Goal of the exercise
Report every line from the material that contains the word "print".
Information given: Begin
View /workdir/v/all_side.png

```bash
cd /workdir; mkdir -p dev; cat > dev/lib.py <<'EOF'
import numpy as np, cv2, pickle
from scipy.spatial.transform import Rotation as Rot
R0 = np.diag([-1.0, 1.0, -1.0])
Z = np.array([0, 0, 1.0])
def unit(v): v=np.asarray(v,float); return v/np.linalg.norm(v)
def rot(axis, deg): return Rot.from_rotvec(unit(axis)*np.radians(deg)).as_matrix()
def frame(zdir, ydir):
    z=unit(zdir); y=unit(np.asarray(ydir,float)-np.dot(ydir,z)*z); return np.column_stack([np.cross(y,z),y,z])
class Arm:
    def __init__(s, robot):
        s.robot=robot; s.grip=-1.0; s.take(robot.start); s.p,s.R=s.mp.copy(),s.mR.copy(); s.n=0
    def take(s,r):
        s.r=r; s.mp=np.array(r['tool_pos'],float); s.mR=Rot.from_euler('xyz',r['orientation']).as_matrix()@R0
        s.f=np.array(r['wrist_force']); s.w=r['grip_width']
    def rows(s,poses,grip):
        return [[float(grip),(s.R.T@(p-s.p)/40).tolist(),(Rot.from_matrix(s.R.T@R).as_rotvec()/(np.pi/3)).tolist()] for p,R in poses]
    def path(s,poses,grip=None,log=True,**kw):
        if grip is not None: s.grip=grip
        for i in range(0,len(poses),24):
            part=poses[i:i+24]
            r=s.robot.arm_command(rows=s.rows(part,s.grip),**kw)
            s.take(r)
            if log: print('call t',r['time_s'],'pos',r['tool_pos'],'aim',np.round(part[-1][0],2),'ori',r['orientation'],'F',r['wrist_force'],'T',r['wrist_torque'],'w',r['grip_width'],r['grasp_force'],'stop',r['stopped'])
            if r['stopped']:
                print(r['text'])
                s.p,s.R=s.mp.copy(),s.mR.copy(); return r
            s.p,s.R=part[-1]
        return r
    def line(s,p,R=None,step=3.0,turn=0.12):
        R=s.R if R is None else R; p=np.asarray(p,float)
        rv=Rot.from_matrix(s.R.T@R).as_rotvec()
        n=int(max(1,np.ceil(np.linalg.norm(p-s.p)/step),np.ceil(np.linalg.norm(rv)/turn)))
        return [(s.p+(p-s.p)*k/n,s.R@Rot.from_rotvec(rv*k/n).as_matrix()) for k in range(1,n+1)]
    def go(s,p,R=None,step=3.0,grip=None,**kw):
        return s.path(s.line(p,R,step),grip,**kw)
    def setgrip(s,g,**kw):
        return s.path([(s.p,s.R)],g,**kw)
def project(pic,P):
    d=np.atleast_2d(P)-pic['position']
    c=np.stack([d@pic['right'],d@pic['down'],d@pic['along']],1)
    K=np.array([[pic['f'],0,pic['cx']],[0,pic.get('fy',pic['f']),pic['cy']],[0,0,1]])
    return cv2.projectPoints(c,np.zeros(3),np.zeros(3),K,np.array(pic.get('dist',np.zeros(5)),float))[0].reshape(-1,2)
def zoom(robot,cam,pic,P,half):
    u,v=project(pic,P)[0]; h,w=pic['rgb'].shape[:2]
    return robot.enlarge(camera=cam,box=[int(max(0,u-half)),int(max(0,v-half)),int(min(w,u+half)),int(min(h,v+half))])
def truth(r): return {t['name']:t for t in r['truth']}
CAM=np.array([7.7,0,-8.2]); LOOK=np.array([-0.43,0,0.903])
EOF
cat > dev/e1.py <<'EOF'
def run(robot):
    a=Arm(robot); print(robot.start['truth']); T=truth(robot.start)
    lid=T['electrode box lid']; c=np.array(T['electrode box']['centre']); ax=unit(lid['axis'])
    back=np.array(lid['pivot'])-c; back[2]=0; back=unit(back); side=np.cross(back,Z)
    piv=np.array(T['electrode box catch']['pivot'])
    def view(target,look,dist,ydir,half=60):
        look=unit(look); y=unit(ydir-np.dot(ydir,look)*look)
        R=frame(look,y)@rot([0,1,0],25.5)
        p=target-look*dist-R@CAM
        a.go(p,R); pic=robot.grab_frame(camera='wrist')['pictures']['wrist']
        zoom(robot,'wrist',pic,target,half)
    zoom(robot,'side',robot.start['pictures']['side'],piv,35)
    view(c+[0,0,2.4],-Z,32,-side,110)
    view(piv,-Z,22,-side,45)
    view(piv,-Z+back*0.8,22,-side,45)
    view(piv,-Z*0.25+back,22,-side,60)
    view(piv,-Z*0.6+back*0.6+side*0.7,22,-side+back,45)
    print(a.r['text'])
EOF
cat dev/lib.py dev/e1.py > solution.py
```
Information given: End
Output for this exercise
            if log: print('call t',r['time_s'],'pos',r['tool_pos'],'aim',np.round(part[-1][0],2),'ori',r['orientation'],'F',r['wrist_force'],'T',r['wrist_torque'],'w',r['grip_width'],r['grasp_force'],'stop',r['stopped'])
                print(r['text'])
    a=Arm(robot); print(robot.start['truth']); T=truth(robot.start)
    print(a.r['text'])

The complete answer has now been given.